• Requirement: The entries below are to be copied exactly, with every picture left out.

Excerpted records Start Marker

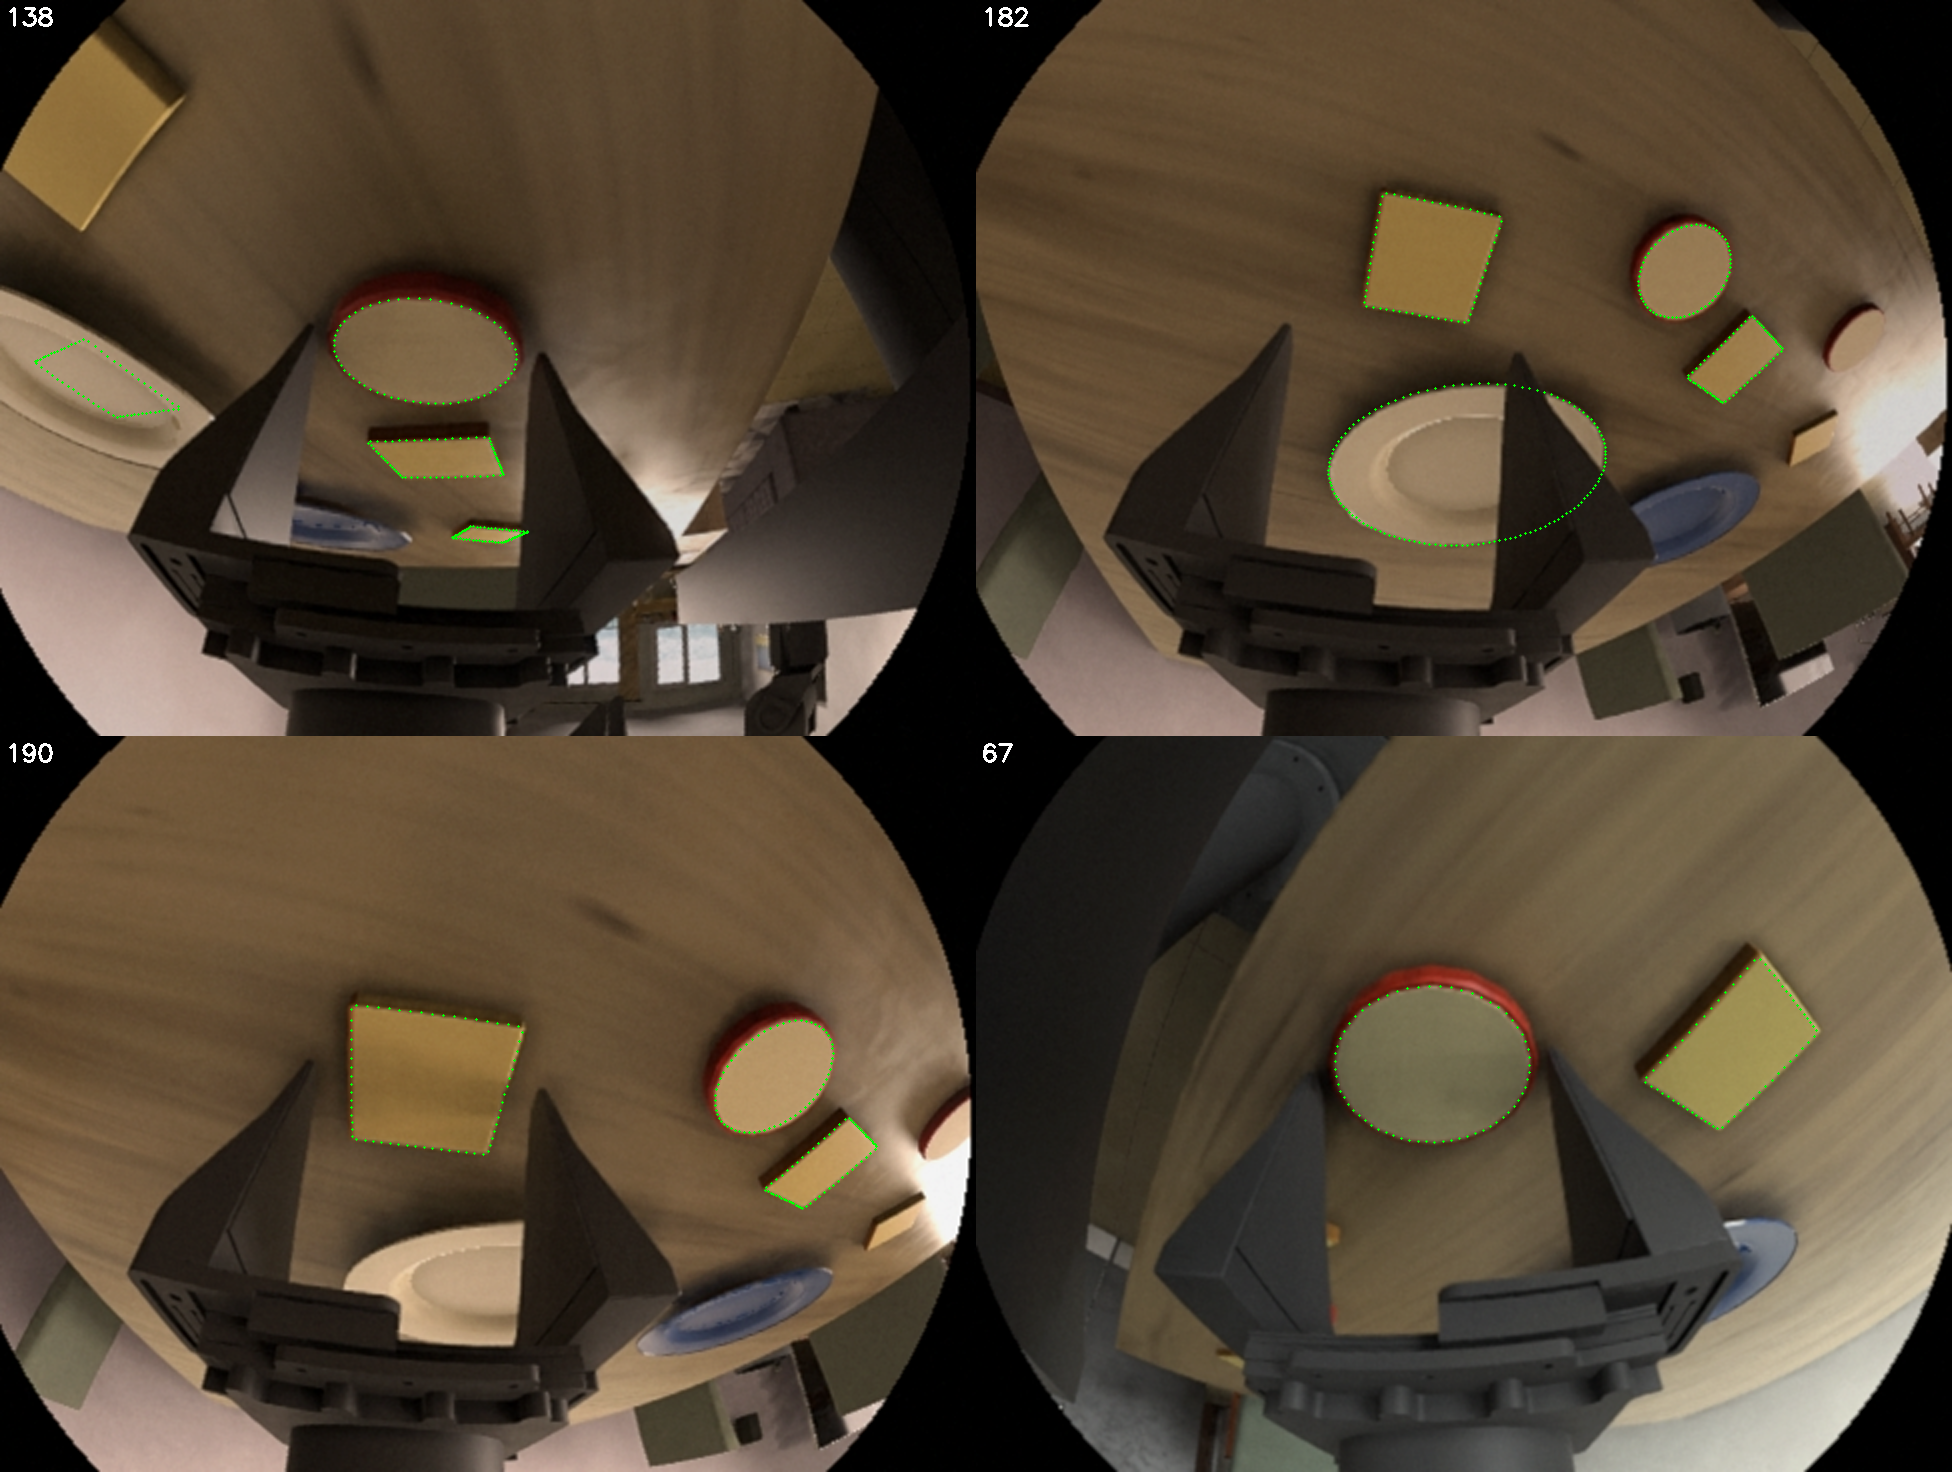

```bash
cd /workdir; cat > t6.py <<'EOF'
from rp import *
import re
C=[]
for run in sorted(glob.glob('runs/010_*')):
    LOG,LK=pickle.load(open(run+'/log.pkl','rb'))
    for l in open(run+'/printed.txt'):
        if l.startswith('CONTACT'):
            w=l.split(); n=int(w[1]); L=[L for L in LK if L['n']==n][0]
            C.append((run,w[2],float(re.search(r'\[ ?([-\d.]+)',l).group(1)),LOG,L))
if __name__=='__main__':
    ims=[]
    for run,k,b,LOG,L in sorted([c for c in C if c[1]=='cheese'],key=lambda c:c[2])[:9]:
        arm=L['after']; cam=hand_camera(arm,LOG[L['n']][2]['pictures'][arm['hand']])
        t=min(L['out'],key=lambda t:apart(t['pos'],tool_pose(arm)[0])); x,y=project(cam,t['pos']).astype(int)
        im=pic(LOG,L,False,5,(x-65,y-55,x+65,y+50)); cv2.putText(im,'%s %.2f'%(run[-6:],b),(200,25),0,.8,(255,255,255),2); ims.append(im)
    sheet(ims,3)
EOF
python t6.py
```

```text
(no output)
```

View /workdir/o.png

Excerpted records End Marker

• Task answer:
```bash
cd /workdir; cat > t6.py <<'EOF'
from rp import *
import re
C=[]
for run in sorted(glob.glob('runs/010_*')):
    LOG,LK=pickle.load(open(run+'/log.pkl','rb'))
    for l in open(run+'/printed.txt'):
        if l.startswith('CONTACT'):
            w=l.split(); n=int(w[1]); L=[L for L in LK if L['n']==n][0]
            C.append((run,w[2],float(re.search(r'\[ ?([-\d.]+)',l).group(1)),LOG,L))
if __name__=='__main__':
    ims=[]
    for run,k,b,LOG,L in sorted([c for c in C if c[1]=='cheese'],key=lambda c:c[2])[:9]:
        arm=L['after']; cam=hand_camera(arm,LOG[L['n']][2]['pictures'][arm['hand']])
        t=min(L['out'],key=lambda t:apart(t['pos'],tool_pose(arm)[0])); x,y=project(cam,t['pos']).astype(int)
        im=pic(LOG,L,False,5,(x-65,y-55,x+65,y+50)); cv2.putText(im,'%s %.2f'%(run[-6:],b),(200,25),0,.8,(255,255,255),2); ims.append(im)
    sheet(ims,3)
EOF
python t6.py
```

```text
(no output)
```

View /workdir/o.png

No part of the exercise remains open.